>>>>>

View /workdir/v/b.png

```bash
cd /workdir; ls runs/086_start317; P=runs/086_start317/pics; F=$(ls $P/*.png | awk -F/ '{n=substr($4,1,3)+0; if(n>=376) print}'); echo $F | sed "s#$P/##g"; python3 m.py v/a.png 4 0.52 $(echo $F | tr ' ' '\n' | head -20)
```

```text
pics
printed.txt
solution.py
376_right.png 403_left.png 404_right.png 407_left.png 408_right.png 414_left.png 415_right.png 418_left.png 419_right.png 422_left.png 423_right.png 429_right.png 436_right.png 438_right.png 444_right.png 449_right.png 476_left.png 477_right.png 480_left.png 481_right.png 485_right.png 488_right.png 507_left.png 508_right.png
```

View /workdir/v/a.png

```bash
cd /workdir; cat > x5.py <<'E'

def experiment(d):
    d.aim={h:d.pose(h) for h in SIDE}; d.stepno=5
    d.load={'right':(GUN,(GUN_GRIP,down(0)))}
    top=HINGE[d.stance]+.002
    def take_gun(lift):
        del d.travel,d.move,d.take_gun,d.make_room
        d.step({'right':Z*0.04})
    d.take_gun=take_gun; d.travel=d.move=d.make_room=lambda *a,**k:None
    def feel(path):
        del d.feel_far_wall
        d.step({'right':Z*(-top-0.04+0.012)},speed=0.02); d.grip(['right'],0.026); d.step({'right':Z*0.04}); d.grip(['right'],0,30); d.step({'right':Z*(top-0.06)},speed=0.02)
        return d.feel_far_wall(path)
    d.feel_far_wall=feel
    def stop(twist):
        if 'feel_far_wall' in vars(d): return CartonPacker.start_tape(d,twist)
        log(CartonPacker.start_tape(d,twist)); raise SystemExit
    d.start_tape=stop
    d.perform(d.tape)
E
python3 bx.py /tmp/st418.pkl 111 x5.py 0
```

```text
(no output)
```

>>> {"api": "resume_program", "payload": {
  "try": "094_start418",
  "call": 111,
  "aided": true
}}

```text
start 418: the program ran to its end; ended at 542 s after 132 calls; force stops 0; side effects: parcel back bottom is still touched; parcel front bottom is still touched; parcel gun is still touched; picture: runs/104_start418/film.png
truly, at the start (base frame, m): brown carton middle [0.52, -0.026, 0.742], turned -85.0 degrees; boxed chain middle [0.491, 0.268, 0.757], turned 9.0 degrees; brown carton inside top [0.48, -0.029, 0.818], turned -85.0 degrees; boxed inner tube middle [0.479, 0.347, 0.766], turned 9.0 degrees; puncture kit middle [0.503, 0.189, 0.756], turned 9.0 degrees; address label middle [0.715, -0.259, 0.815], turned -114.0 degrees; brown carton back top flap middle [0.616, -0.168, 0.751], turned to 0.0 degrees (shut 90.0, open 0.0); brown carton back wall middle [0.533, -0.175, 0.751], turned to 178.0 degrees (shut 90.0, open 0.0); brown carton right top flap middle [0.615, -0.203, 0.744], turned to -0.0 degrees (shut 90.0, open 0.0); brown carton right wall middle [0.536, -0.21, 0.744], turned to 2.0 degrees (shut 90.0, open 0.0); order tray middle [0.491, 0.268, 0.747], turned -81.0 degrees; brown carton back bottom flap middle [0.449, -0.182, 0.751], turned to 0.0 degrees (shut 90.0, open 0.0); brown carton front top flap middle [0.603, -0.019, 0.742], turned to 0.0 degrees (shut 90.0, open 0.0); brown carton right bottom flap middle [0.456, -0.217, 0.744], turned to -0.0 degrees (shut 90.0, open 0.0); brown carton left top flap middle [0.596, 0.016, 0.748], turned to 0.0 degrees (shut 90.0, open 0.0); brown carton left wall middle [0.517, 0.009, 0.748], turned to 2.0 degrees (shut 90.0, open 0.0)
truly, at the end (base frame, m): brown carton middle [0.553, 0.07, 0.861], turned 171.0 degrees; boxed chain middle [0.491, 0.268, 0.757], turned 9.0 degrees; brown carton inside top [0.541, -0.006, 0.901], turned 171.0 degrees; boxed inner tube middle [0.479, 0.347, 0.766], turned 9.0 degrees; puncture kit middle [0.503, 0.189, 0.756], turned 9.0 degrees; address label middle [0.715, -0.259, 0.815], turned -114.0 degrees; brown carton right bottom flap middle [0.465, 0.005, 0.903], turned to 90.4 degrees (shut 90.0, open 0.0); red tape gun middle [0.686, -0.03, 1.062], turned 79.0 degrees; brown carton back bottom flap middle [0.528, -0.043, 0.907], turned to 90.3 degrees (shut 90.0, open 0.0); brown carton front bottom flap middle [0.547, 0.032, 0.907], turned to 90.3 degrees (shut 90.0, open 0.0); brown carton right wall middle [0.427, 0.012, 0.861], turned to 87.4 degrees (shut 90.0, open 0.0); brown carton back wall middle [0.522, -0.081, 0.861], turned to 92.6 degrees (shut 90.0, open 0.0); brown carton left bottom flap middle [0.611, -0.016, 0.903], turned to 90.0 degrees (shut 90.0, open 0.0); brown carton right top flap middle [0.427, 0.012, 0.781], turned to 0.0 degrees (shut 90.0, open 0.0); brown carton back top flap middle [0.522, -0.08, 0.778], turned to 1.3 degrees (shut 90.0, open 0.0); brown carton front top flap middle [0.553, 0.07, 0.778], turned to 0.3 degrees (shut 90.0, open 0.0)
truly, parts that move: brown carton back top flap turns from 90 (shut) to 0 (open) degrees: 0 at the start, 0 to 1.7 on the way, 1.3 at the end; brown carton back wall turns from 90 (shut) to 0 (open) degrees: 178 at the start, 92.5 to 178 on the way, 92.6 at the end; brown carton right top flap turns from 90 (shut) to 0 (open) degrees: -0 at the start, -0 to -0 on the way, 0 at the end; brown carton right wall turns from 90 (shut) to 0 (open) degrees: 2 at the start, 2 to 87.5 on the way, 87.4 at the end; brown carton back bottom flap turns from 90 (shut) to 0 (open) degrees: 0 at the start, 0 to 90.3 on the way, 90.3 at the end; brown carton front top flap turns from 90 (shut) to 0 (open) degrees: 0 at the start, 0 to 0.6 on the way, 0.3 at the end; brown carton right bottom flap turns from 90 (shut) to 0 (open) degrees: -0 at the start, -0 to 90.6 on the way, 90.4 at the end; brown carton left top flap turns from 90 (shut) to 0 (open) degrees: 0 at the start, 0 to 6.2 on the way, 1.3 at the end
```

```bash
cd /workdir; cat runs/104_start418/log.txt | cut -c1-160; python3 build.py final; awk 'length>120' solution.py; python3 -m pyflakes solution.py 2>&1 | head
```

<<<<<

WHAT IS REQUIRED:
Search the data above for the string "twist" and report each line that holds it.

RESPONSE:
    def stop(twist):
        if 'feel_far_wall' in vars(d): return CartonPacker.start_tape(d,twist)
        log(CartonPacker.start_tape(d,twist)); raise SystemExit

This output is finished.